President Donald Trump exits the White House to walk toward Marine One on the South Lawn on Jan. 12, 2021 in Washington, D.C. (Drew Angerer, Getty Images/TNS)

WASHINGTON (Tribune News Service) — The U.S. Supreme Court has formally rejected President Donald Trump’s effort to block release of documents from his administration to the House Jan. 6 Select Committee, bringing a formal end to his executive privilege claims in connection with the records.

The decision follows the court’s Jan. 19 order that led the National Archives, which legally holds presidential records, to hand them over to the House of Representatives as the court weighed whether to accept Trump’s appeal.

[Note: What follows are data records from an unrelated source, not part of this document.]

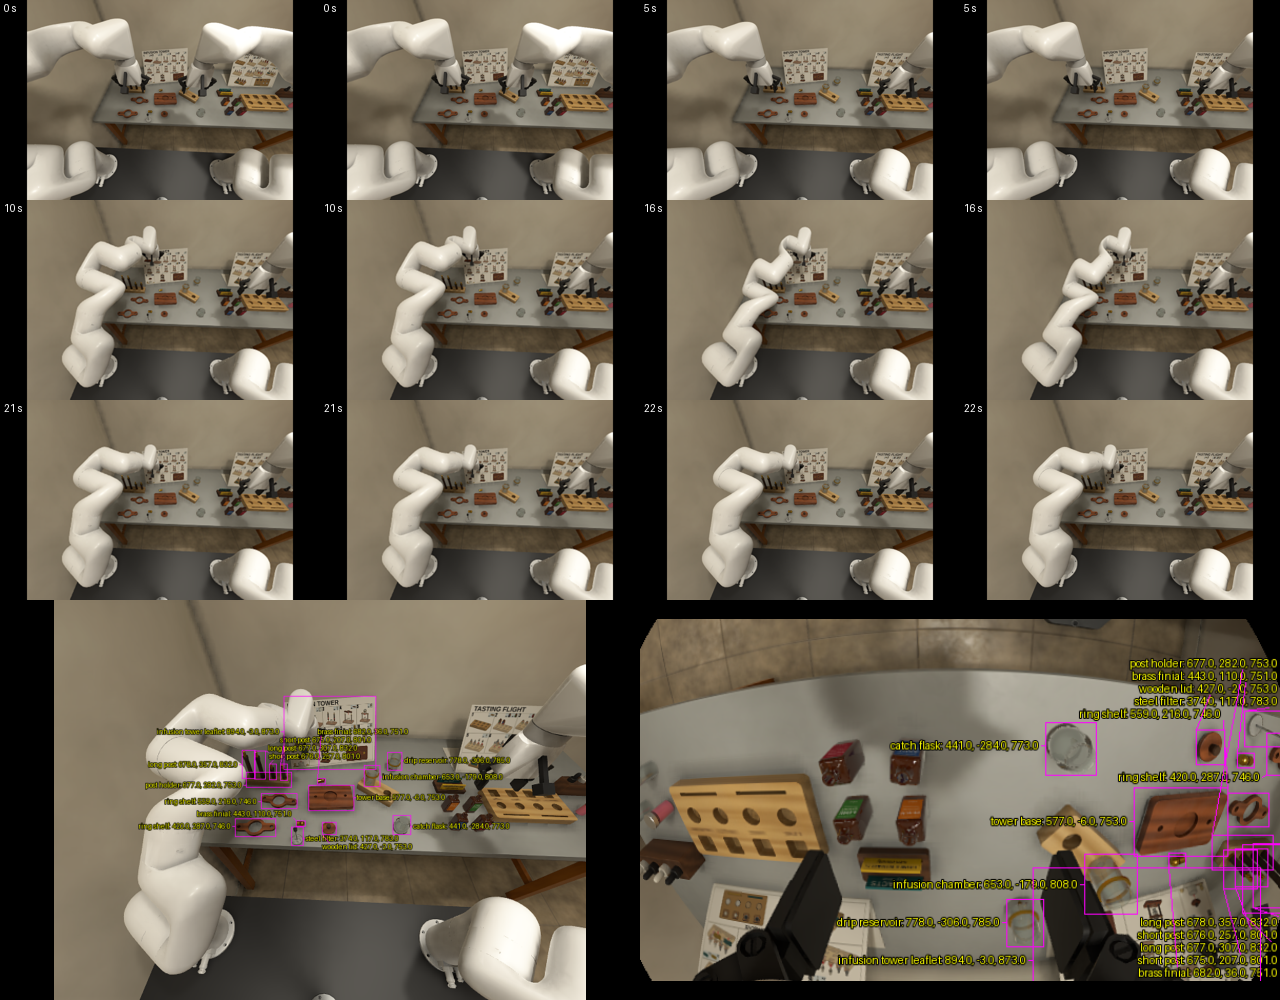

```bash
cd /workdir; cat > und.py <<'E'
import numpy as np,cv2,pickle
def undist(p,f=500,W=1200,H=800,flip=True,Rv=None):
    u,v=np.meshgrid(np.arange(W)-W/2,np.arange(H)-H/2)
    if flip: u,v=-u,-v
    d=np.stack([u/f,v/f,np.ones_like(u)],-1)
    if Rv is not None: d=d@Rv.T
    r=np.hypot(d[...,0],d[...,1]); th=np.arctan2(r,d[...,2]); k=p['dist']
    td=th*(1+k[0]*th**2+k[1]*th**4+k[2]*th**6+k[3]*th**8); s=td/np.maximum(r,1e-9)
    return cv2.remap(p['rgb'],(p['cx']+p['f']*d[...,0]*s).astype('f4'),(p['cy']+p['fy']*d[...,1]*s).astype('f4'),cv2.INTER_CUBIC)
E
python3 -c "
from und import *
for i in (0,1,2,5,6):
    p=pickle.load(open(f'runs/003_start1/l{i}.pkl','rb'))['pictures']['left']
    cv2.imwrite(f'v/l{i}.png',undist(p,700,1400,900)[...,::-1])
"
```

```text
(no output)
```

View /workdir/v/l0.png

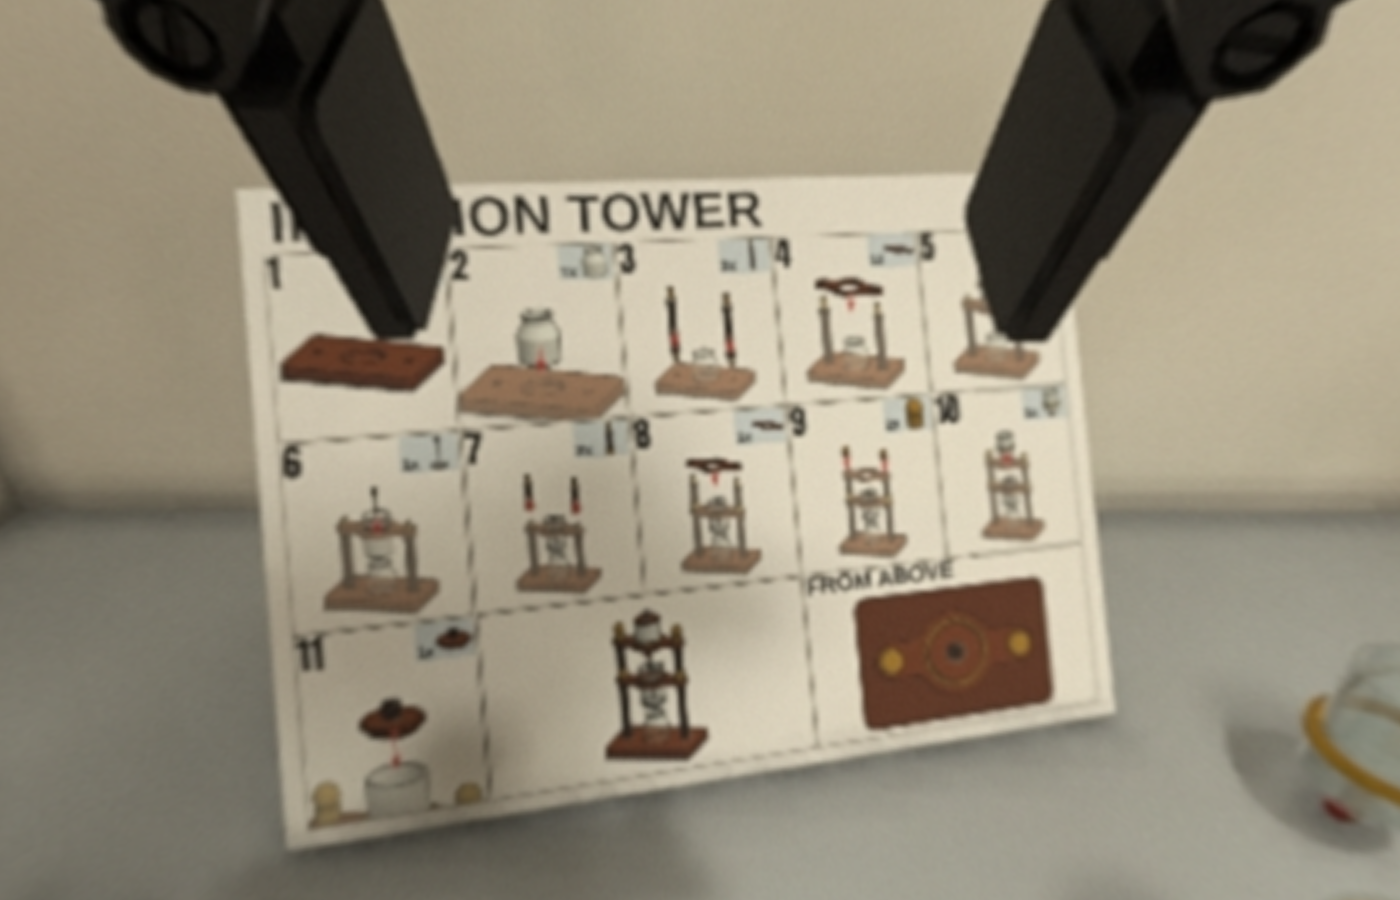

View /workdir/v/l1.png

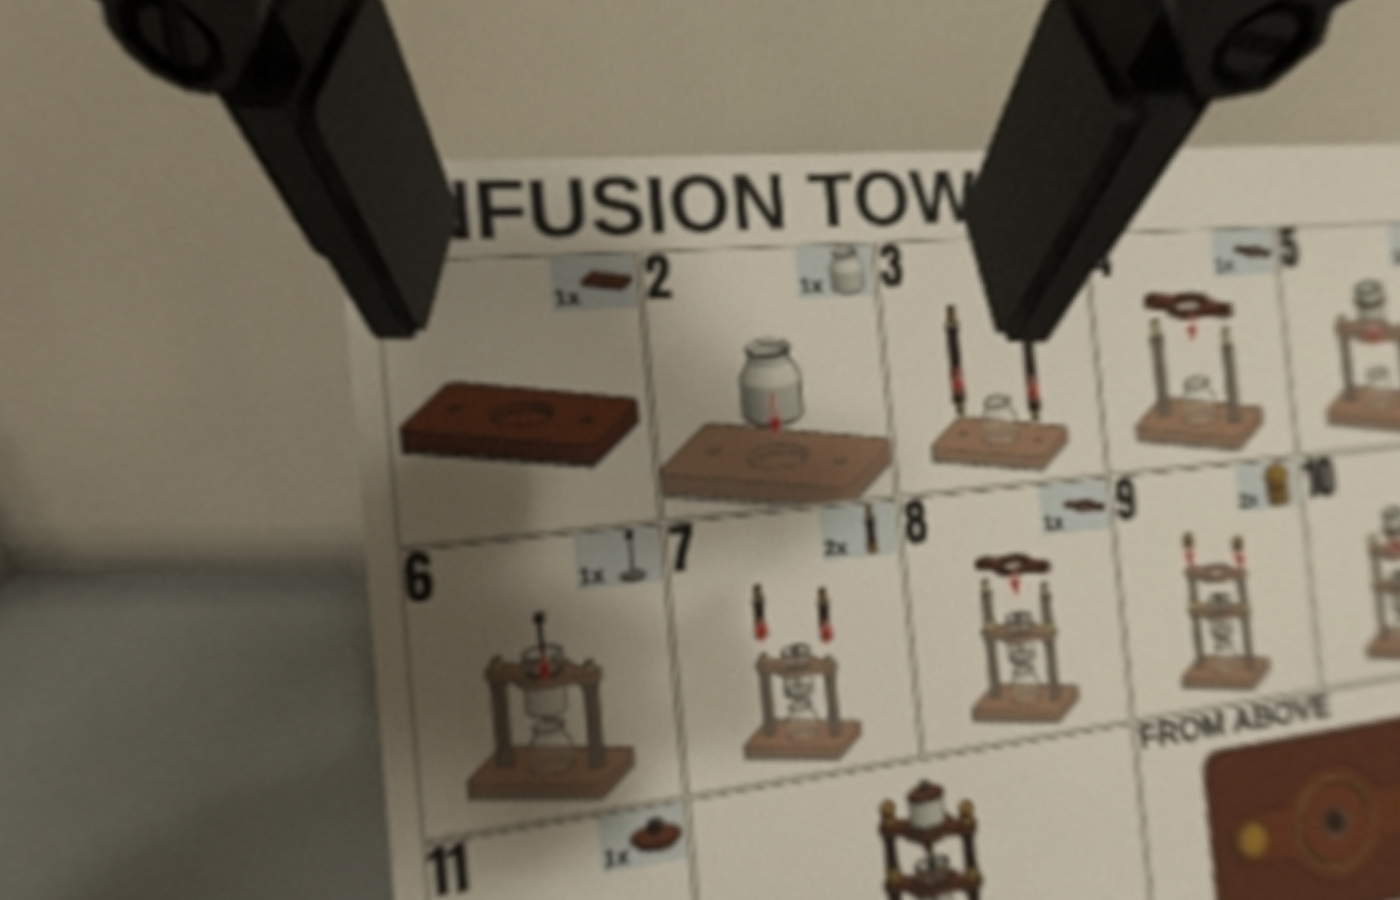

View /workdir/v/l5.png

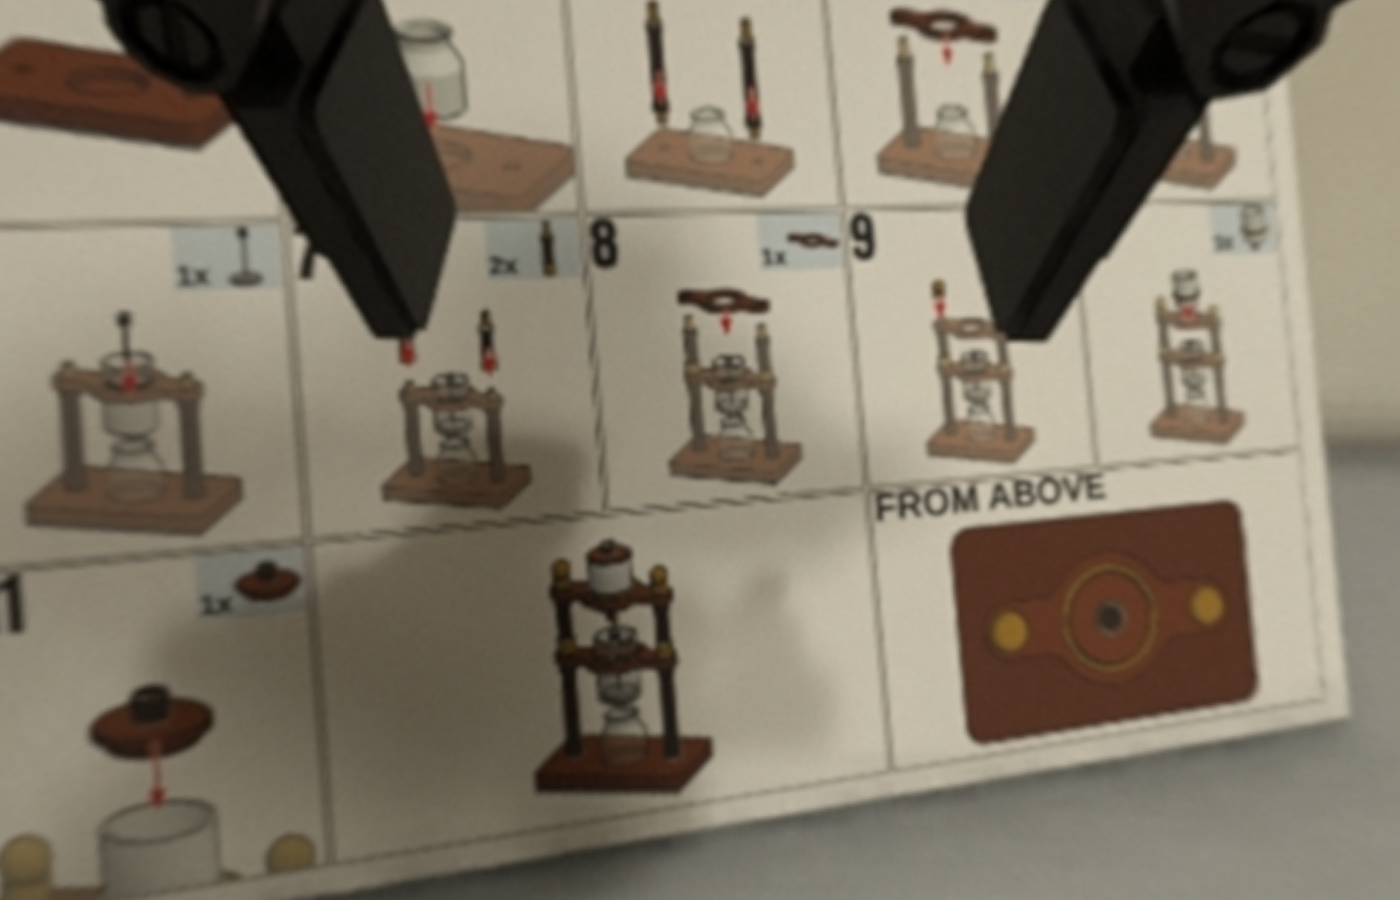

The House committee has said it needs visitor logs, phone records, speech drafts and other written records to understand what role Trump may have played in instigating the violence that unfolded when his supporters stormed the Capitol in an attempt to prevent Congress from formally certifying Biden’s 2020 presidential election. The insurrection left lawmakers scrambling for safety and delayed for several hours the largely ceremonial, but constitutionally required, process.

In August, Rep. Bennie Thompson (D-Miss.), chairman of the House committee, asked the National Archives for “all documents and communications related to efforts, plans or proposals to contest the 2020 presidential elections results” as well as “videos, photographs and other media” from the White House that related to the Jan. 6 rally, “the march to the Capitol ... and the activities of President Trump and other high-level executive branch officials that day.”

Trump sued to prevent the dissemination of the records after President Biden determined last year that they could be released.

Last month, the U.S. Court of Appeals for the District of Columbia Circuit ruled that Trump had “provided no basis” for the courts to override Biden’s judgment that executive privilege should not be asserted on those documents. Tuesday’s Supreme Court decision ends Trump’s bid to have the Supreme Court hear his case.

Several former Trump officials have refused to speak to the committee citing Trump’s executive privilege claims.

©2022 Los Angeles Times.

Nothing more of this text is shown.